A Primer on Pediatric Dehydration
Dehydration affects 2 million children a year
Hyponatremia can lead to serious neurologic sequelae, and thus hypotonic fluids should initially be avoided. Hyponatremia also frequently occurs when parents or other caregivers attempt to rehydrate children with fluids with inadequate amounts of sodium, such as water, juice, soda and Gatorade.7 Caretakers should be advised against giving inappropriate oral rehydration solutions on scene or en route to the hospital.

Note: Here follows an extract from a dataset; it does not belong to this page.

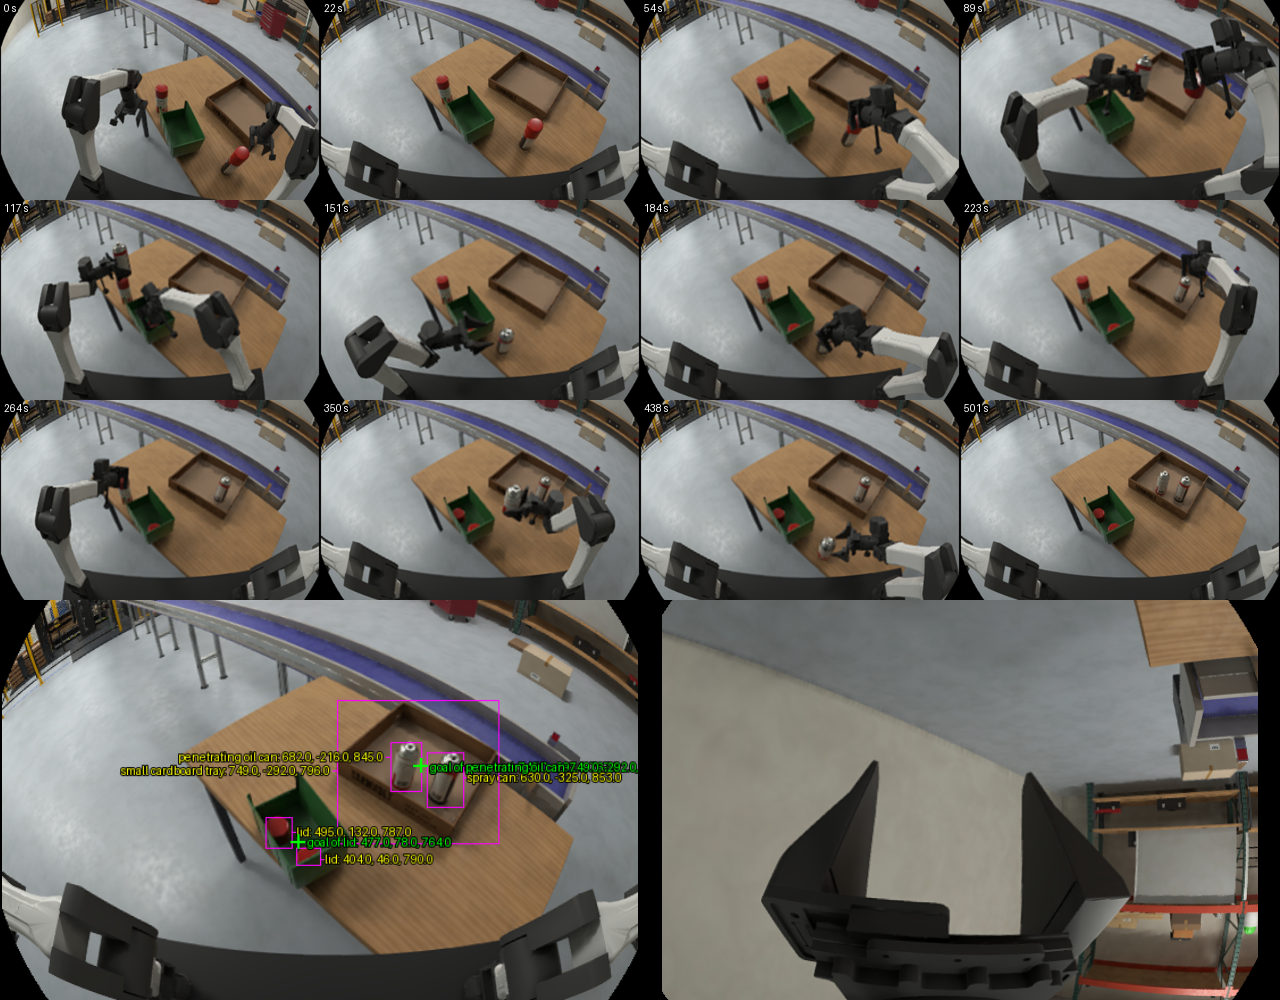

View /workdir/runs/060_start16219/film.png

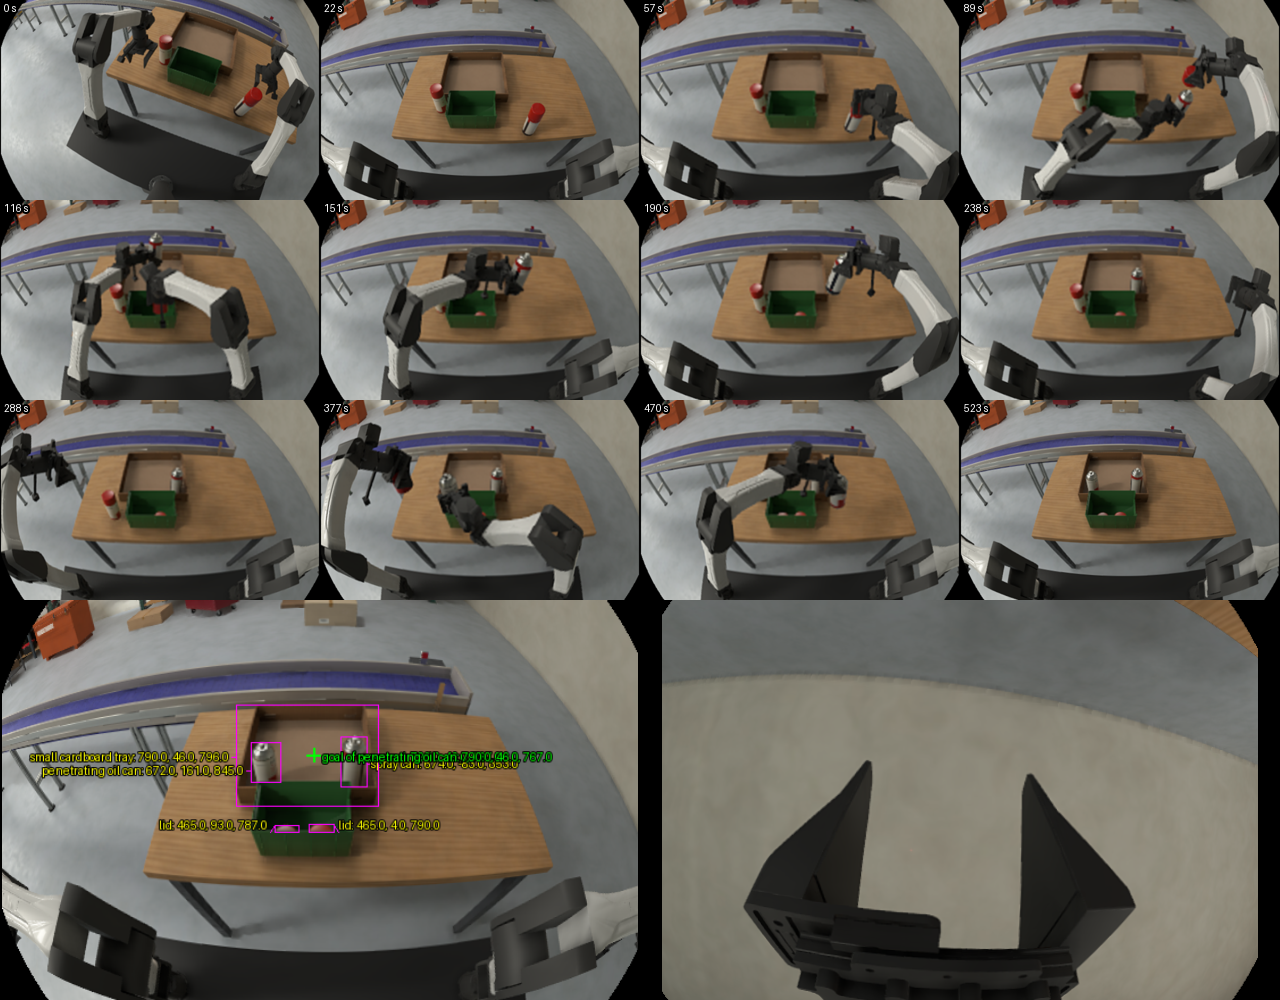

A Cochrane Library database review found no significant clinical differences between ORT and IV therapy for treating dehydration secondary to gastroenteritis in children. ORT did have a higher rate of paralytic ileus; however, the IV group has all the risks related to IV placement and therapy. For every 25 children who received ORT, one failed and needed IV hydration.11 Other rehydration methods include nasogastric, intraperitoneal, subcutaneous, intraosseous and rectal rehydration. Unfortunately, there are few clinical trials that evaluate the efficacy and long-term safety of some of these techniques. Nasogastric rehydration has been adequately studied. It is a safe technique with minimal adverse effects and has been found in four different clinical trials to have efficacy similar to IV therapy.1 NG rehydration can be performed using nonsterile oral rehydration solution.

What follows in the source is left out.